08 September 2014

Why People Love Risky Investments

                           Shark Tank production still
Huffington Post Nearly all financial advisers and many clients know that the index fund is much more diversified and therefore has less risk. Yet it is easy for clients to forget this basic fact when the chance to invest in a particular company presents itself.

Which investment involves lower risk: Putting your money in one company? Or buying shares in an S&P 500 index fund? MORE We Never Saw Ray Rice Video Before Today, NFL Says NBC News Another Royal Baby! William and Kate Expecting Second Child NBC News NBC News Flashback: When Wall Street Greed Was Good NBC News The Question We've Always Wanted To Ask Flight Attendants, Answered Huffington Post Dogs Prefer Petting Way More Than You Thought Huffington Post Nearly all financial advisers and many clients know that the index fund is much more diversified and therefore has less risk.


Yet it is easy for clients to forget this basic fact when the chance to invest in a particular company presents itself. Most of the time, I convince clients to pass on individual company investments. Occasionally, we agree that a small investment is acceptable.

And sometimes a client will choose, despite the risks, to invest more in a small company than I would recommend. Why does this happen?
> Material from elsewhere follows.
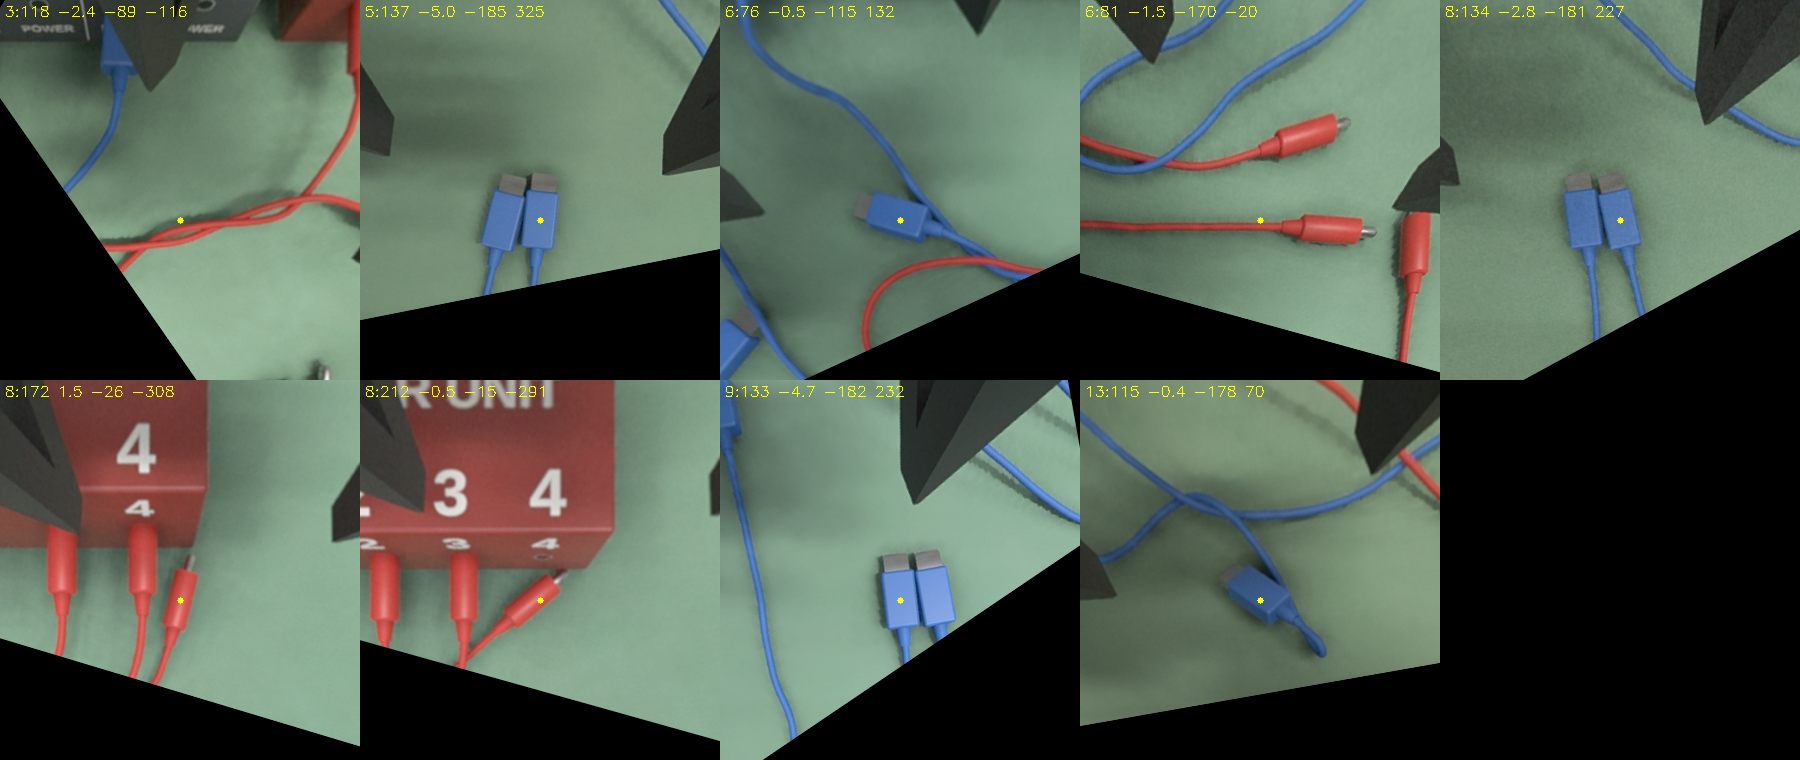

Why Clients are Tempted to Invest in Private Companies I see a few reasons why concentrated investments in private companies may tempt clients — even those who fully understand the importance of diversification. A personal connection is powerful. If you believe someone to be a good person overall, you’re more likely to trust him and assume that he’ll make a successful business partner too.

While viscerally reassuring, this familiarity may make investors overconfident in a company’s prospects. Even with good intentions, skill, and an attractive market, unforeseen problems can still ruin individual company investments. Clients can also get a skewed perception of the success rate of individual-company investing for the same reason that it seems like your Facebook friends are always on vacation or eating great meals: It’s fun to talk about your winners.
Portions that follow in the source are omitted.